Report predicts 2021 house price growth

The analysis by KPMG also found APRA controls contributed to slowing prices

Report predicts 2021 house price growth

News

By Rebecca Pike

A new report suggests while the property market will continue to fall this year it will start to see growth again in 2021.

KPMG Economics’ Housing Affordability: Sydney and Melbourne Market Update follows on from a study released in June 2017.

The update looked at a range of factors, including controls implemented by APRA which it found had helped contribute to the slowing in residential price growth.

However, KPMG’s report suggested widespread speculation that house prices are set to go into free fall is overly pessimistic. 

While there will continue to be price declines in the near term, KPMG expects prices to bottom out in Australia’s two major cities in 2019.

The market will then start to see price growth again in Melbourne during 2020 and Sydney in 2021.

The KPMG Economics housing affordability update reiterates KPMG’s view that there is a long-run relationship between house prices and variable “push and pull factors” relating to the stock of dwellings, population and borrowing by residential property investors.

It said that despite short-term dislocation, prices tend to revert to the equilibrium suggested by the long-run relationship over time.

Brendan Rynne, KPMG chief economist, “Our housing update shows that the tougher regulatory actions and taxation measures by both federal and state governments we identified last year have had a significant effect.

“There has been a falling-away in foreign interest, notably from China, and lending to domestic buyers has got stricter, while housing supply has increased.

“This is why prices have declined, but we believe that process will reach its peak over the next few months and then go into reverse later this year.”

Rynne added, “In our 2017 paper, KPMG assessed that by the end of FY2016, house prices in Sydney were more overvalued in relation to their “fair value” compared to Melbourne, and therefore they were expected to fall by a greater extent.
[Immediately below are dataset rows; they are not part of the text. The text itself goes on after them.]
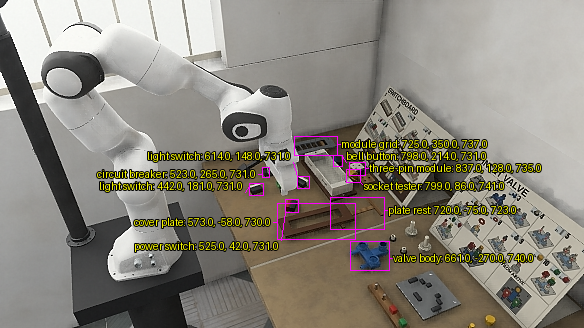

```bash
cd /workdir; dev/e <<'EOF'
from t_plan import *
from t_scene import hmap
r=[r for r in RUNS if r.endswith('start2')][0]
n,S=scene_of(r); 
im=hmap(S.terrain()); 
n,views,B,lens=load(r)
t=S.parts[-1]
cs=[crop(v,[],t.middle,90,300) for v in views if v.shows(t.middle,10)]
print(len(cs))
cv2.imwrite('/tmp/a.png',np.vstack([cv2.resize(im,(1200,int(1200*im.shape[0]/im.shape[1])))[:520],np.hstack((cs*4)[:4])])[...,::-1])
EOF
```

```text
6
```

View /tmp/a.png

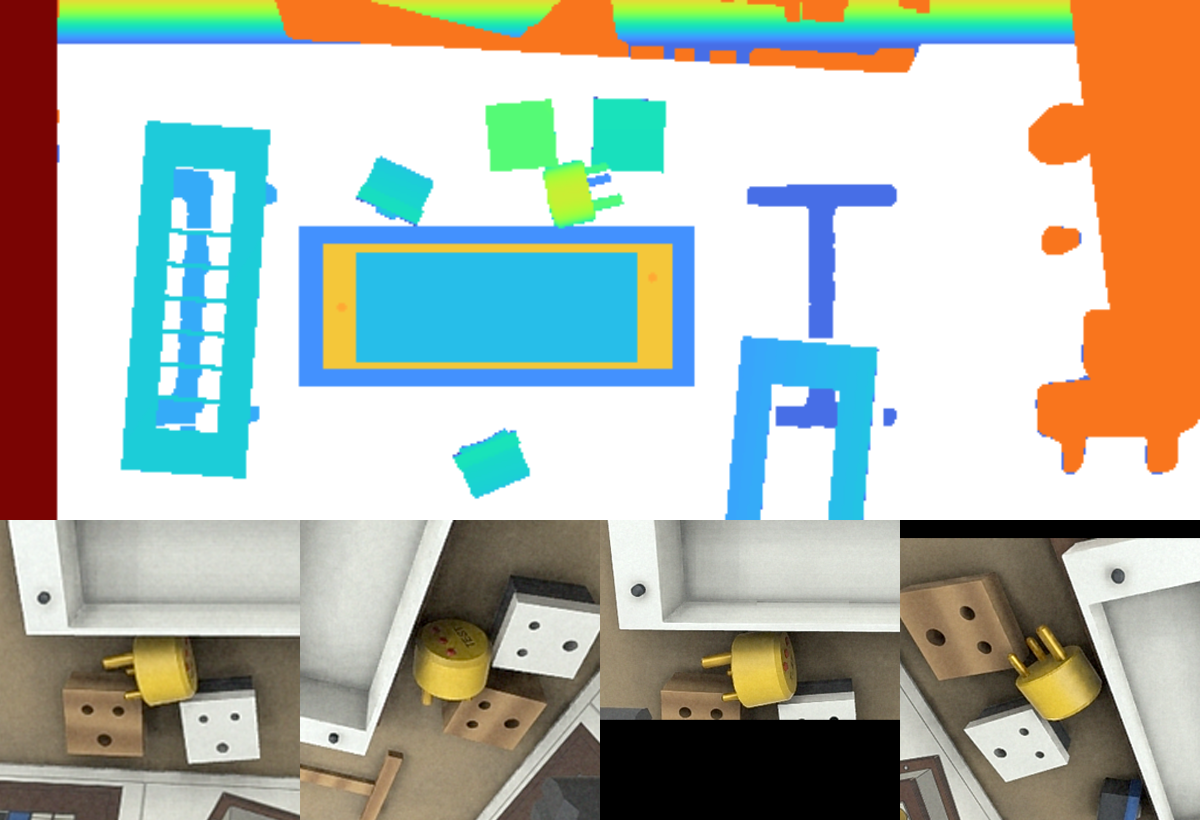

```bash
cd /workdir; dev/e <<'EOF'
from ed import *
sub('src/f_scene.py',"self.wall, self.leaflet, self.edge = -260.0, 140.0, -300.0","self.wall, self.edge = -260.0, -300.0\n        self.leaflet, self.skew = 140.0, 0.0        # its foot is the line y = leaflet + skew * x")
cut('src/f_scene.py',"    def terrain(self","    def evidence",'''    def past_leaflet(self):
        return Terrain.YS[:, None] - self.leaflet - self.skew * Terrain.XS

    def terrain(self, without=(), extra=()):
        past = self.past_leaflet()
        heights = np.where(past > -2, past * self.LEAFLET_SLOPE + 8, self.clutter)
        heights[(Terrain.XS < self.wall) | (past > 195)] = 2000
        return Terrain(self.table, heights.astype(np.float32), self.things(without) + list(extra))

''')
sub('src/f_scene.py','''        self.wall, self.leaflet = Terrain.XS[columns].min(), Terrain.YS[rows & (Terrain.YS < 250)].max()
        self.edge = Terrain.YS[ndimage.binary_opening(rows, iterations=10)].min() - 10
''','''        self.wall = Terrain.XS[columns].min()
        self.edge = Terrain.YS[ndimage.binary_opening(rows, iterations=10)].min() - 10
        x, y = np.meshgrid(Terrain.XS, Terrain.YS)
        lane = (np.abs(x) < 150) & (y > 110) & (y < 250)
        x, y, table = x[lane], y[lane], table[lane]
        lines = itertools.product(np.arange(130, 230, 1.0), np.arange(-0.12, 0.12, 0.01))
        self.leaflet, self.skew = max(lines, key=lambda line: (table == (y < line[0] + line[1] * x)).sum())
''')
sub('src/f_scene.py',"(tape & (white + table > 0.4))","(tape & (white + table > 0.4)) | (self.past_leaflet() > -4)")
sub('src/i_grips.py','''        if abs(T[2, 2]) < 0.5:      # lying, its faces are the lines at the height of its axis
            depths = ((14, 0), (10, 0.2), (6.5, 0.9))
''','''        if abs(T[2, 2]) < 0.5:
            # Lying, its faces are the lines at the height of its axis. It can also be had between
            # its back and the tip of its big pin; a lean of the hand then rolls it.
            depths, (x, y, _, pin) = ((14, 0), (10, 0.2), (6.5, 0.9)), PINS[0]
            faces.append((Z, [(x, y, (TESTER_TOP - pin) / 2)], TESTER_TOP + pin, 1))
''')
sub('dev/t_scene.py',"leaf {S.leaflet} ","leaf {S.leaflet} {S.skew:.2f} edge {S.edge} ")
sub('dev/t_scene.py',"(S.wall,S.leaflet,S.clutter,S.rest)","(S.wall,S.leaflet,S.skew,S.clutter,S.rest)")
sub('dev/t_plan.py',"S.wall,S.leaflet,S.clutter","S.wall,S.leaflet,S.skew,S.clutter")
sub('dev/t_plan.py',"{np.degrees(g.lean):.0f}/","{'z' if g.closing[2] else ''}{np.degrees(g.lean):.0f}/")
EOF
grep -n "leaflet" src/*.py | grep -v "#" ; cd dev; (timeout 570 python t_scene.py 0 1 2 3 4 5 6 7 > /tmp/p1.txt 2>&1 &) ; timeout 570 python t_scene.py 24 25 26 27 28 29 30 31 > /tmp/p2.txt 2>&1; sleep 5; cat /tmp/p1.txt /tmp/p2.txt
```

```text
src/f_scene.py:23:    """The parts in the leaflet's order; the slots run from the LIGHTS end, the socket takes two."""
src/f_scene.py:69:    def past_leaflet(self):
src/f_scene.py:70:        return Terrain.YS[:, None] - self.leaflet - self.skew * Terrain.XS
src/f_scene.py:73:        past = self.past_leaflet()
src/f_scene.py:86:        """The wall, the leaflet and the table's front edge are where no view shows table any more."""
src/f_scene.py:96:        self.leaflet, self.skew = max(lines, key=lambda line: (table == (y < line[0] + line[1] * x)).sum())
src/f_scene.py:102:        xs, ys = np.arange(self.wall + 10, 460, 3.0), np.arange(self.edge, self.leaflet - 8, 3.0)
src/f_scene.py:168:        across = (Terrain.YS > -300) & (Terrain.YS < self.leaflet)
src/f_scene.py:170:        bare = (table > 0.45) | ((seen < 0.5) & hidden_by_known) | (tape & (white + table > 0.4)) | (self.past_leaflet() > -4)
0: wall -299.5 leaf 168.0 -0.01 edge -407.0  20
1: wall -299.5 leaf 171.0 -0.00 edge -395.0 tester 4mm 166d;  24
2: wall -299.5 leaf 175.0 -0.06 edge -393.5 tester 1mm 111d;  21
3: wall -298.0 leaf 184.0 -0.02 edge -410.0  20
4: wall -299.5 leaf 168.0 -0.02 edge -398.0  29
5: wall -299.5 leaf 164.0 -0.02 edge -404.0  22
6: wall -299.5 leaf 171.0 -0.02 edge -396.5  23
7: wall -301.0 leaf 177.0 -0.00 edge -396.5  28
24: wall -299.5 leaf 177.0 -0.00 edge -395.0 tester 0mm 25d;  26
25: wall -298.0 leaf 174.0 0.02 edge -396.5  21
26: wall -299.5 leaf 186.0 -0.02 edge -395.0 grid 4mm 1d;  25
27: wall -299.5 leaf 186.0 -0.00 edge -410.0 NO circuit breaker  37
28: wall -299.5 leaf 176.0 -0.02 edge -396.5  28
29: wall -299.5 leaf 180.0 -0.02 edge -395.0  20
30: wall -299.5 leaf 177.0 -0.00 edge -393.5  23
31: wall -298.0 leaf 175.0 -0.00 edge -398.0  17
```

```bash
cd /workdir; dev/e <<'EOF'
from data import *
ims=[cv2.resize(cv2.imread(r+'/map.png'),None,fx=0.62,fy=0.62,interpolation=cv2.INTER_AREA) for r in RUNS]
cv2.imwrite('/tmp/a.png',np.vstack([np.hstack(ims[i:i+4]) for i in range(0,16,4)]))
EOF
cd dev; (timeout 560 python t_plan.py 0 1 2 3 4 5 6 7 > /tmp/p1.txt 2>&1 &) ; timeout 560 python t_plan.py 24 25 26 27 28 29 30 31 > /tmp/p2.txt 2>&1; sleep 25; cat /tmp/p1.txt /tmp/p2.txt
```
That has proved to be the case.

“Two years on, a relatively high level of increases in the stock of residential dwellings in both Sydney and Melbourne, a decline in financing for housing investors, and the tightening in APRA lending standards have all combined to drag house prices downwards.

“But what we have also found is that dwelling prices in Sydney are much more sensitive to the demand created by domestic investors than dwelling prices in Melbourne.

“It is predominately this factor that is causing the difference in expected dwelling price growth between the two markets.”